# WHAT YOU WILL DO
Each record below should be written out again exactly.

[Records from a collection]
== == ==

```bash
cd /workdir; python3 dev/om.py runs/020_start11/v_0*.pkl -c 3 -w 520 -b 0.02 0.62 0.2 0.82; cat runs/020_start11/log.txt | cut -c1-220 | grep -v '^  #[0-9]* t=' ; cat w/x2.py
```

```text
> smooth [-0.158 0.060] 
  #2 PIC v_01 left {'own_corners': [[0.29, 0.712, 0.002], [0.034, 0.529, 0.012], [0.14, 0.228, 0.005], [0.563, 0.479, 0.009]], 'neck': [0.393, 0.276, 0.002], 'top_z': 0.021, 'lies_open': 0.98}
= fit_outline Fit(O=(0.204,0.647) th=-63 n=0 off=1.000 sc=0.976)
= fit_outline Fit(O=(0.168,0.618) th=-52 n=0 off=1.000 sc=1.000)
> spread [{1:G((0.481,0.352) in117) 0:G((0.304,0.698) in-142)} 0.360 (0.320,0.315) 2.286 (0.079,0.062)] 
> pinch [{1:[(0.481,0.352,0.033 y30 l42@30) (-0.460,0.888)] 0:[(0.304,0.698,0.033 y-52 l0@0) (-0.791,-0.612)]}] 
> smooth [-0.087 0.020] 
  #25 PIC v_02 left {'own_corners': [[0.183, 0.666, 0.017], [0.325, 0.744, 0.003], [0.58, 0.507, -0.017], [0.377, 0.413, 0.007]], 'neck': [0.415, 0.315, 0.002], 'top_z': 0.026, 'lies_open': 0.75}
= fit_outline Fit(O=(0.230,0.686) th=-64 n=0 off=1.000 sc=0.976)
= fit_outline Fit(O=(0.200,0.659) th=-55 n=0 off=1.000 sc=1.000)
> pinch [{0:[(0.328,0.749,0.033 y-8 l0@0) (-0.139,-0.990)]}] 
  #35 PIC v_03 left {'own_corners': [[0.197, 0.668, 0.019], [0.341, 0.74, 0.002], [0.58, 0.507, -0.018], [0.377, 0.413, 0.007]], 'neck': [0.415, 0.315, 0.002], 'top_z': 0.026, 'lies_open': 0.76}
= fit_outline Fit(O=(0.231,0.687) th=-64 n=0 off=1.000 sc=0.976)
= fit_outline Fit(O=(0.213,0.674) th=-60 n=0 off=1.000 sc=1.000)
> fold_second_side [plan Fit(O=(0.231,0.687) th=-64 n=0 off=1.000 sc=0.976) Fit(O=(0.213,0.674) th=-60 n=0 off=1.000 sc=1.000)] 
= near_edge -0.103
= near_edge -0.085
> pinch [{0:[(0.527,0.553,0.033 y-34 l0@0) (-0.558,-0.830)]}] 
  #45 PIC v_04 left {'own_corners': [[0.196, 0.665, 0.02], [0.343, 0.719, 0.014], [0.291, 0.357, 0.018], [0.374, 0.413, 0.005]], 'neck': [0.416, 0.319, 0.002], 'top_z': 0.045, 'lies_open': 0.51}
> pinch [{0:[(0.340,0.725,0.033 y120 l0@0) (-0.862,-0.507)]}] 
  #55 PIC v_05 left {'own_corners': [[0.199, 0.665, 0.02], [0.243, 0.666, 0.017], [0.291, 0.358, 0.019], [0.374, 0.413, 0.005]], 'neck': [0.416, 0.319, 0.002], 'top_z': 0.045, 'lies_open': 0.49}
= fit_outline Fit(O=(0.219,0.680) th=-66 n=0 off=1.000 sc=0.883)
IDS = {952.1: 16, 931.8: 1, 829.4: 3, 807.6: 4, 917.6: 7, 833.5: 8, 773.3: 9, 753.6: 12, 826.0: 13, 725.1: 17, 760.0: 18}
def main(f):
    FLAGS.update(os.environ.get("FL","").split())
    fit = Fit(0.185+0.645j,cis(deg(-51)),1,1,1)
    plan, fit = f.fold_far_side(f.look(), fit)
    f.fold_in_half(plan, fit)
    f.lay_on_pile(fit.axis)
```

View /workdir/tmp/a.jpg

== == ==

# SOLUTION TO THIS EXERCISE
```bash
cd /workdir; python3 dev/om.py runs/020_start11/v_0*.pkl -c 3 -w 520 -b 0.02 0.62 0.2 0.82; cat runs/020_start11/log.txt | cut -c1-220 | grep -v '^  #[0-9]* t=' ; cat w/x2.py
```

```text
> smooth [-0.158 0.060] 
  #2 PIC v_01 left {'own_corners': [[0.29, 0.712, 0.002], [0.034, 0.529, 0.012], [0.14, 0.228, 0.005], [0.563, 0.479, 0.009]], 'neck': [0.393, 0.276, 0.002], 'top_z': 0.021, 'lies_open': 0.98}
= fit_outline Fit(O=(0.204,0.647) th=-63 n=0 off=1.000 sc=0.976)
= fit_outline Fit(O=(0.168,0.618) th=-52 n=0 off=1.000 sc=1.000)
> spread [{1:G((0.481,0.352) in117) 0:G((0.304,0.698) in-142)} 0.360 (0.320,0.315) 2.286 (0.079,0.062)] 
> pinch [{1:[(0.481,0.352,0.033 y30 l42@30) (-0.460,0.888)] 0:[(0.304,0.698,0.033 y-52 l0@0) (-0.791,-0.612)]}] 
> smooth [-0.087 0.020] 
  #25 PIC v_02 left {'own_corners': [[0.183, 0.666, 0.017], [0.325, 0.744, 0.003], [0.58, 0.507, -0.017], [0.377, 0.413, 0.007]], 'neck': [0.415, 0.315, 0.002], 'top_z': 0.026, 'lies_open': 0.75}
= fit_outline Fit(O=(0.230,0.686) th=-64 n=0 off=1.000 sc=0.976)
= fit_outline Fit(O=(0.200,0.659) th=-55 n=0 off=1.000 sc=1.000)
> pinch [{0:[(0.328,0.749,0.033 y-8 l0@0) (-0.139,-0.990)]}] 
  #35 PIC v_03 left {'own_corners': [[0.197, 0.668, 0.019], [0.341, 0.74, 0.002], [0.58, 0.507, -0.018], [0.377, 0.413, 0.007]], 'neck': [0.415, 0.315, 0.002], 'top_z': 0.026, 'lies_open': 0.76}
= fit_outline Fit(O=(0.231,0.687) th=-64 n=0 off=1.000 sc=0.976)
= fit_outline Fit(O=(0.213,0.674) th=-60 n=0 off=1.000 sc=1.000)
> fold_second_side [plan Fit(O=(0.231,0.687) th=-64 n=0 off=1.000 sc=0.976) Fit(O=(0.213,0.674) th=-60 n=0 off=1.000 sc=1.000)] 
= near_edge -0.103
= near_edge -0.085
> pinch [{0:[(0.527,0.553,0.033 y-34 l0@0) (-0.558,-0.830)]}] 
  #45 PIC v_04 left {'own_corners': [[0.196, 0.665, 0.02], [0.343, 0.719, 0.014], [0.291, 0.357, 0.018], [0.374, 0.413, 0.005]], 'neck': [0.416, 0.319, 0.002], 'top_z': 0.045, 'lies_open': 0.51}
> pinch [{0:[(0.340,0.725,0.033 y120 l0@0) (-0.862,-0.507)]}] 
  #55 PIC v_05 left {'own_corners': [[0.199, 0.665, 0.02], [0.243, 0.666, 0.017], [0.291, 0.358, 0.019], [0.374, 0.413, 0.005]], 'neck': [0.416, 0.319, 0.002], 'top_z': 0.045, 'lies_open': 0.49}
= fit_outline Fit(O=(0.219,0.680) th=-66 n=0 off=1.000 sc=0.883)
IDS = {952.1: 16, 931.8: 1, 829.4: 3, 807.6: 4, 917.6: 7, 833.5: 8, 773.3: 9, 753.6: 12, 826.0: 13, 725.1: 17, 760.0: 18}
def main(f):
    FLAGS.update(os.environ.get("FL","").split())
    fit = Fit(0.185+0.645j,cis(deg(-51)),1,1,1)
    plan, fit = f.fold_far_side(f.look(), fit)
    f.fold_in_half(plan, fit)
    f.lay_on_pile(fit.axis)
```

View /workdir/tmp/a.jpg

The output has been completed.